Some of the world’s most famous and successful people that have contributed well and made a lasting impression to society are introverts. So, what are their secrets that helped them achieve so much? Psych2Go shares with you 7 habits of highly successful introverts:

1. Set a routine and stick to it.

Japanese contemporary writer Haruki Murakami didn’t realize that he wanted to write until the age of 29. Before that, he owned a jazz bar with his wife. Murakami had the life-changing epiphany one spring day at a baseball game when he saw a home run. It made him realize that he could write a book. Murakami submitted his first book Hear the Wind Sing to a literary contest and won first place. Ever since then, his writing career launched and his works have been translated into 50 different languages.

What helps Murakami stay focused with writing is setting a routine and sticking to it. While he was still managing his jazz bar and writing his first book, he took the time to wake up early every morning at the crack of dawn and sat in his kitchen to write. Over time, as his writing career became more serious, he would wake up at 4 A.M. and work for five to six hours. Then, in the afternoon, he would go running, swimming, or do both. Afterwards, he would read or listen to music for a bit, and finally, go to bed at 9 P.M. Then, he gets up the next day and does the same thing all over again.

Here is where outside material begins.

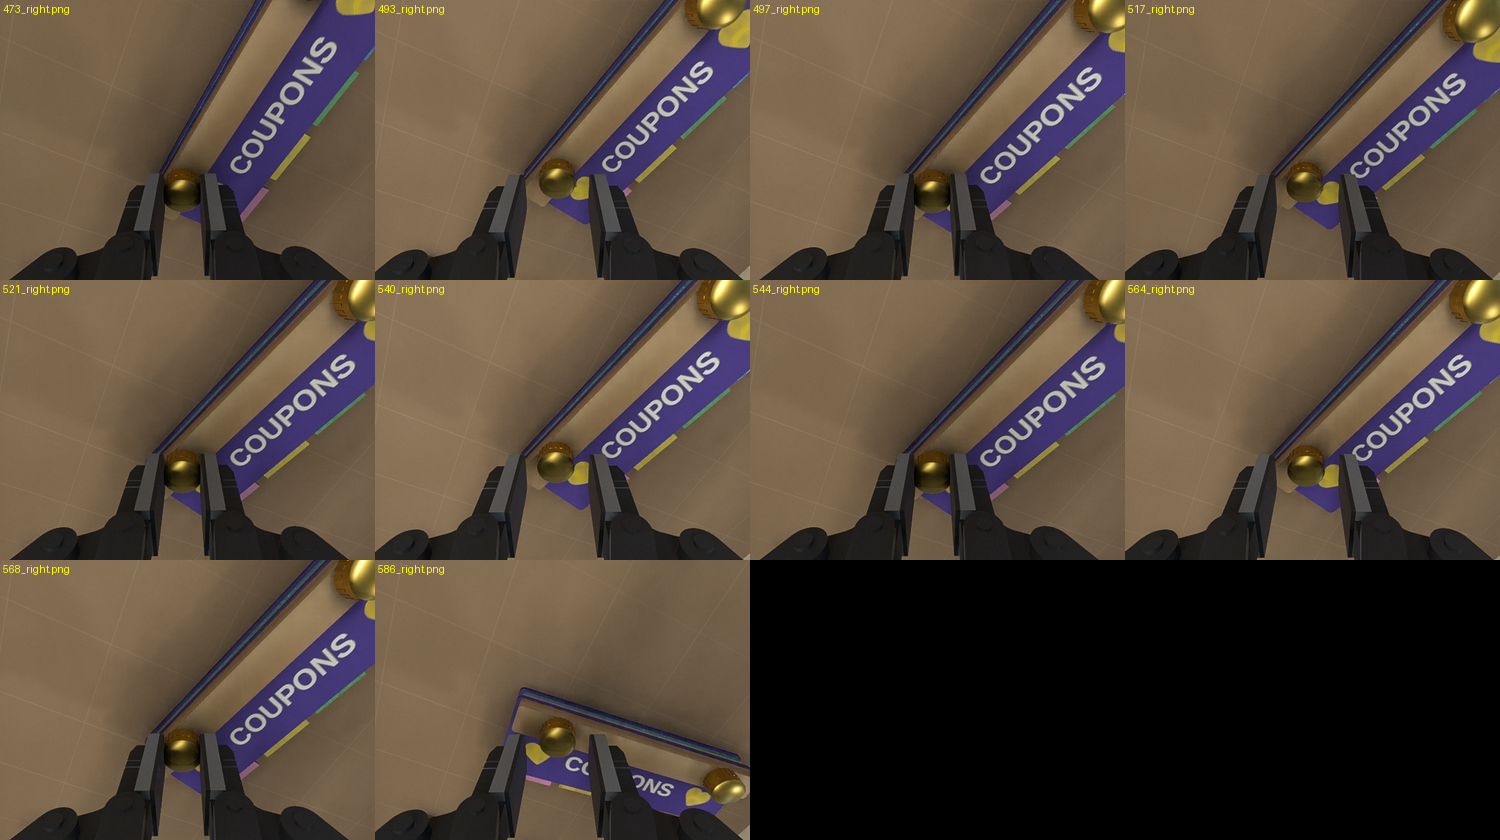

Murakami states, “I keep to this routine every day without variation. The repetition itself becomes the important thing; it’s a form of mesmerism. I mesmerize myself to reach a deeper state of mind. But to hold to such repetition for so long — six months to a year — requires a good amount of mental and physical strength. In that sense, writing a long novel is like survival training. Physical strength is as necessary as artistic sensitivity.”

2. Be persistent.

Introverts can focus intensely on one task for an extended amount of time. This allows their work endurance to build up and helps them master the art of persistence. J.K. Rowling, author of the Harry Potter series, has been writing since the age of six. She was a single mother raising her daughter on government welfare when she began writing the children’s bestselling series. And yet, despite the challenges she faced, she wasn’t willing to give up, because she knew she had a big idea. And to keep it alive, she understood the importance of nurturing it.

3. Wander.

Despite being in the spotlights all the time, actress Audrey Hepburn was an introvert. To keep herself sane, she learned that wandering was imperative. When Hepburn wasn’t working on set, she made time to be alone, took walks with her dogs, and let nature be her escape.

4. Stand up for what you believe in.

Civil rights activist Rosa Parks refused to give up her seat to a white man on a bus. By standing up for what she believed in, she inspired others to fight along with her to end segregation in America. Parks was known to be a quiet individual, but she certainly wasn’t timid. Her quiet courage reminds others that being brave doesn’t necessarily mean one has to be loud to be heard.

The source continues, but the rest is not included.